現代においても社会貢献意識を持つ富裕層は多い。筆者は大富豪になったことはないので想像するしかないが、人は莫大な富を得ただけでは人生は完成しないと感じるのかもしれない。今まで自分を支えてくれた周囲に還元したいとか、誰かの役に立ちたいとか、富があるからこそできる見返りを求めない支援活動に心惹かれるのではないか。
そういう社会貢献の意志をすくい取り、高額な寄付を通じて地方の自治体に還元できるのが、ふるさと納税というスキームだったはずだ。おりしも、強く呼びかけられているのが深刻化するクマ被害に苦しむ自治体への寄付だ。このような寄付を通じて、お金持ちが払うはずの税金が税収の足りない地方のために有効活用されるなら、まさに制度の理念にかなうはず。

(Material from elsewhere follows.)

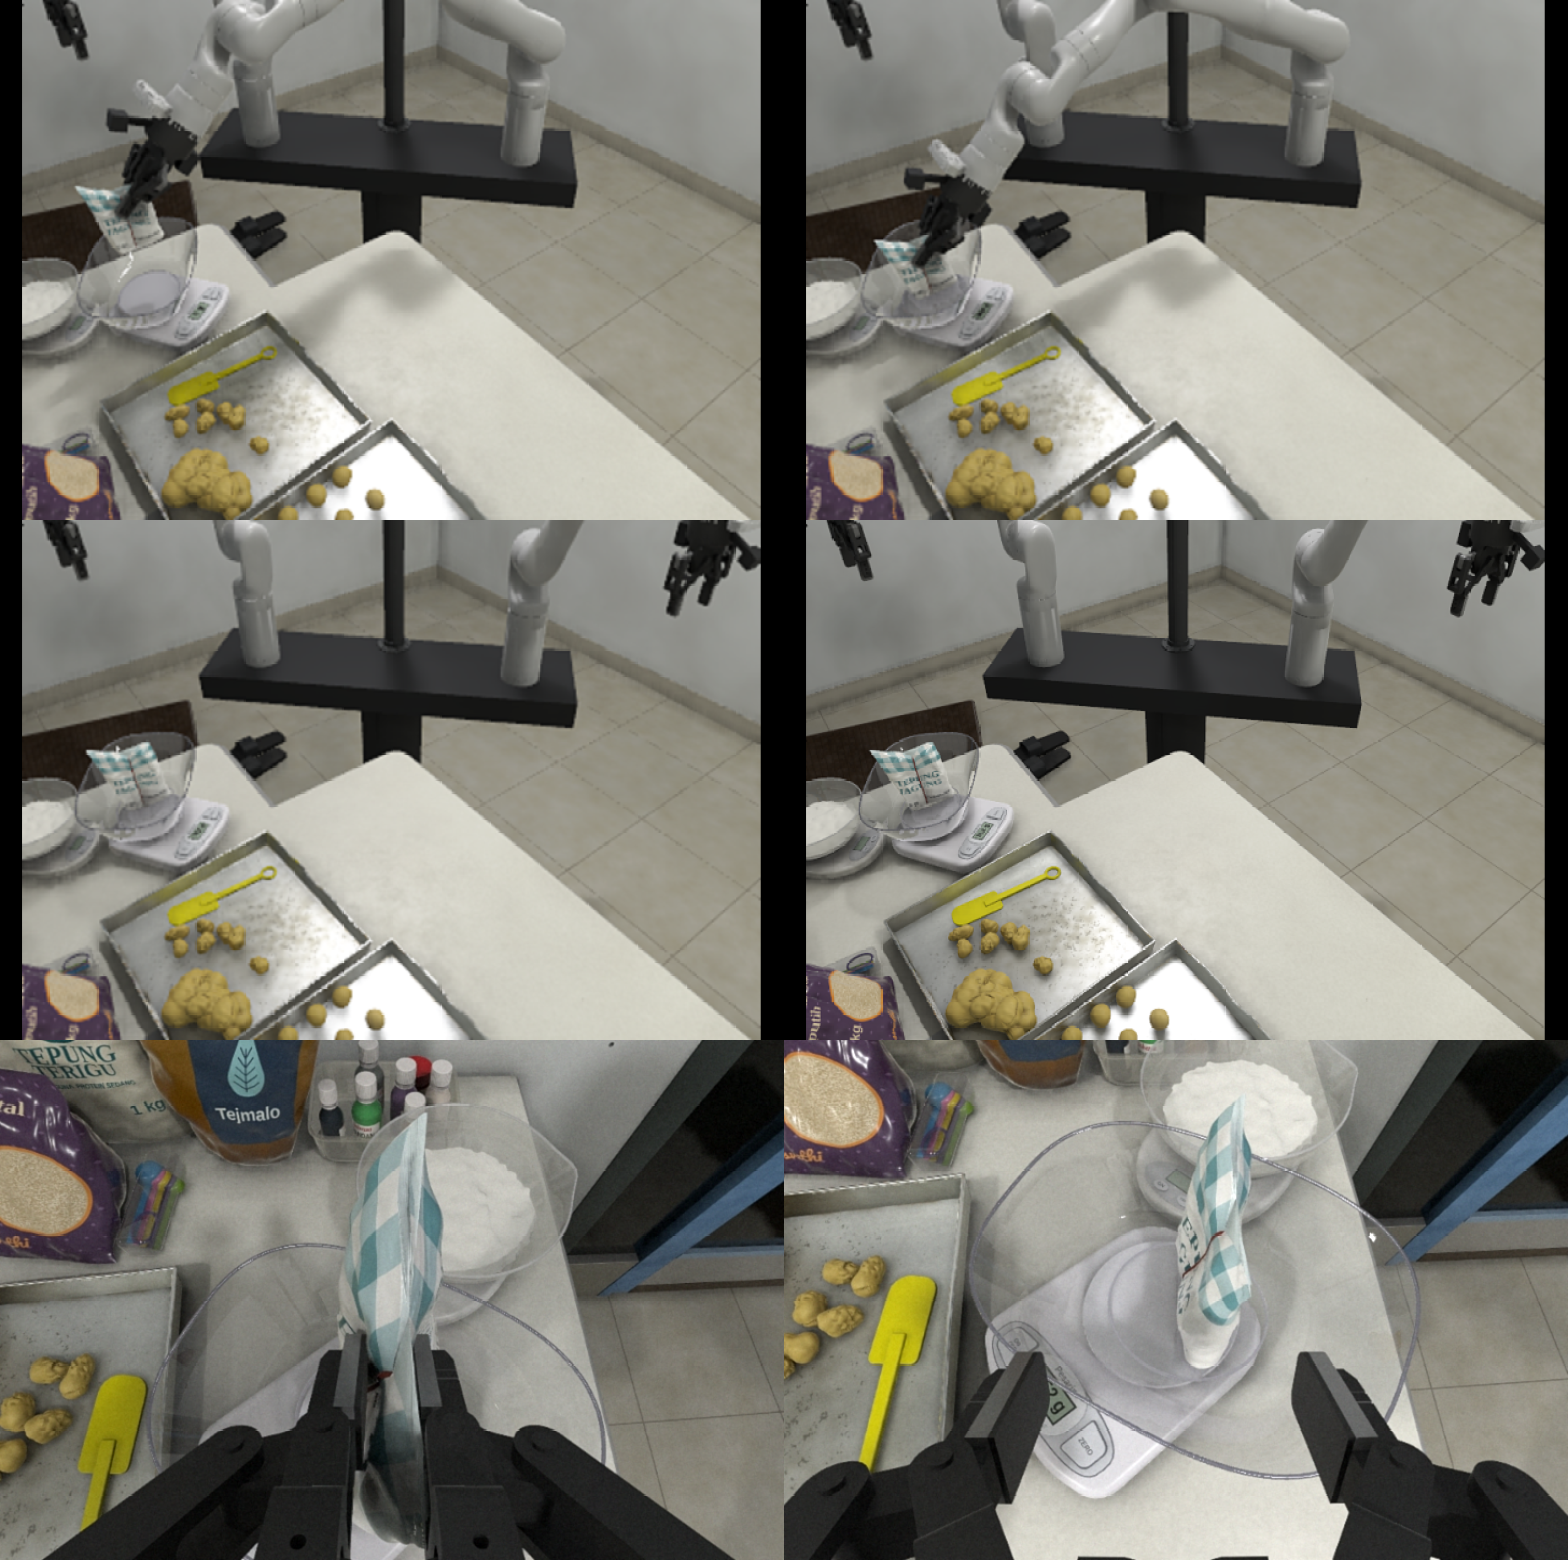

国では行き届かないところに富裕層がお金を出してくれるというのに、何もそこに金額の制限をつける必要はあるのか。1億円でも2億円でも、どんどん寄付してもらえばいいと思うのだが――。
自治体が抱く懸念
10月以降のポイント付与の禁止という制度改正は、自治体にとっても懸念材料だろう。その結果がプラスと出るか、はたまた逆か、それはわからない。
彼らにとって最も避けたいのは、前年度より寄付額が減ることだ。「ポイント禁止」という強い否定の響きは、ふるさと納税利用者を後ろ向きにさせかねない。
それこそ上限を設けるなら控除額ではなく付与ポイント数だったのではなかったか。なお、禁止されたのはポータルサイトが付与するポイントで、カードやコード決済で支払った寄付金に対するポイントは対象外となっている。